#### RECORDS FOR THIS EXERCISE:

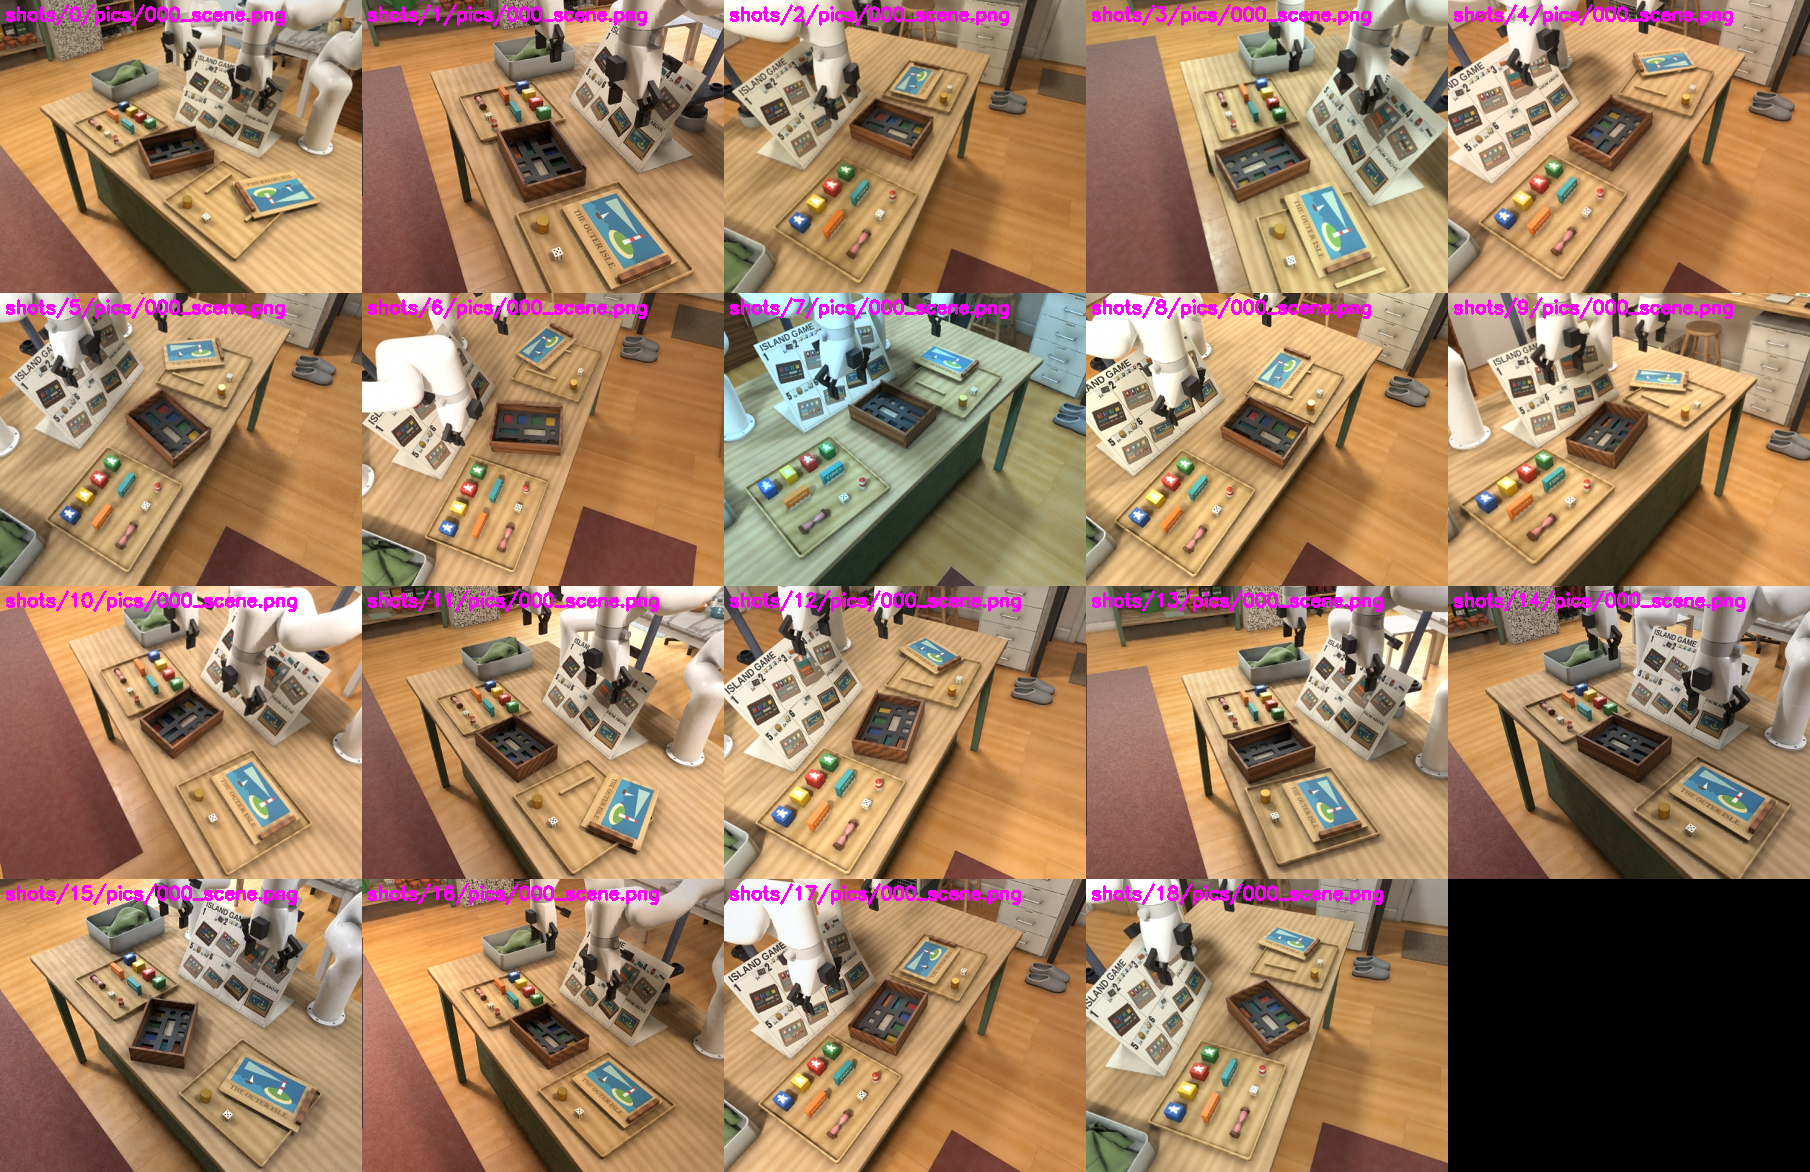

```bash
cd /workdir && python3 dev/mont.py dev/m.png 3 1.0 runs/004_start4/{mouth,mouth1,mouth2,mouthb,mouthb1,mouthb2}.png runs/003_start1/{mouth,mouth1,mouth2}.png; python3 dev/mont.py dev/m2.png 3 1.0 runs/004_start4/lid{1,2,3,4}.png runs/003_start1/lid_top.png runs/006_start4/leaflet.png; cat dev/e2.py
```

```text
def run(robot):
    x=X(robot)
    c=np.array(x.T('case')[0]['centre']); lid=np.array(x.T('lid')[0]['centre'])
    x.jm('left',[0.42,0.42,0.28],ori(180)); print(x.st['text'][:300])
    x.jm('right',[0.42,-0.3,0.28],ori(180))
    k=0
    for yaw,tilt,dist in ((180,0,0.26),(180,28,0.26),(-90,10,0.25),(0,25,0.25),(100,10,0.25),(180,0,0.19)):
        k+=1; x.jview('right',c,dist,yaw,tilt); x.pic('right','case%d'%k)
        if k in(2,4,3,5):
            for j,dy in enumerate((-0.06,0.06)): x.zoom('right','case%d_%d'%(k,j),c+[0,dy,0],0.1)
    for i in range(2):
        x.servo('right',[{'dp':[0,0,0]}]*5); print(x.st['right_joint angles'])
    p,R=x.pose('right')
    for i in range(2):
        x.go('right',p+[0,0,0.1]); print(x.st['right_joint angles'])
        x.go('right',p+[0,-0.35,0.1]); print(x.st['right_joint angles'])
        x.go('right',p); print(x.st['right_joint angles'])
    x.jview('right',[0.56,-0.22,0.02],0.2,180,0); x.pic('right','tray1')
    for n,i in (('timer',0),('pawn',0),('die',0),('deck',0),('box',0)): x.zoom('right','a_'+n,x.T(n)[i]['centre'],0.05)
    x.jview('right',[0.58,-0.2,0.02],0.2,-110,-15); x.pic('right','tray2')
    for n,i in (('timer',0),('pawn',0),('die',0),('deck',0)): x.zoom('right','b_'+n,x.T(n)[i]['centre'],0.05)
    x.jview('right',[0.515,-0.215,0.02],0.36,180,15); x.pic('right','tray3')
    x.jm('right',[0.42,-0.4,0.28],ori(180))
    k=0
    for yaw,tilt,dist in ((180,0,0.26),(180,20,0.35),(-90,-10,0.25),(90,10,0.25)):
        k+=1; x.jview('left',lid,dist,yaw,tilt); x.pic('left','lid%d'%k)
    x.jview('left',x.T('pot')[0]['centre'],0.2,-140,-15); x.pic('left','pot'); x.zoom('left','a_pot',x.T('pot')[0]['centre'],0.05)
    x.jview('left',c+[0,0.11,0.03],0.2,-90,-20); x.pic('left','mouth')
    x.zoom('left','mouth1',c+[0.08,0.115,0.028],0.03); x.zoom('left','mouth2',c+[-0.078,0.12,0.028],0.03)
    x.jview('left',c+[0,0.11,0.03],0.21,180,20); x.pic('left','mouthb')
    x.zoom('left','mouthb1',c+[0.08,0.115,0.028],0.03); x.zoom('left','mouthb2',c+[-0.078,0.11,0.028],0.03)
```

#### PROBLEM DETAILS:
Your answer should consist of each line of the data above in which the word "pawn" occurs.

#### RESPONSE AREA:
    for n,i in (('timer',0),('pawn',0),('die',0),('deck',0),('box',0)): x.zoom('right','a_'+n,x.T(n)[i]['centre'],0.05)
    for n,i in (('timer',0),('pawn',0),('die',0),('deck',0)): x.zoom('right','b_'+n,x.T(n)[i]['centre'],0.05)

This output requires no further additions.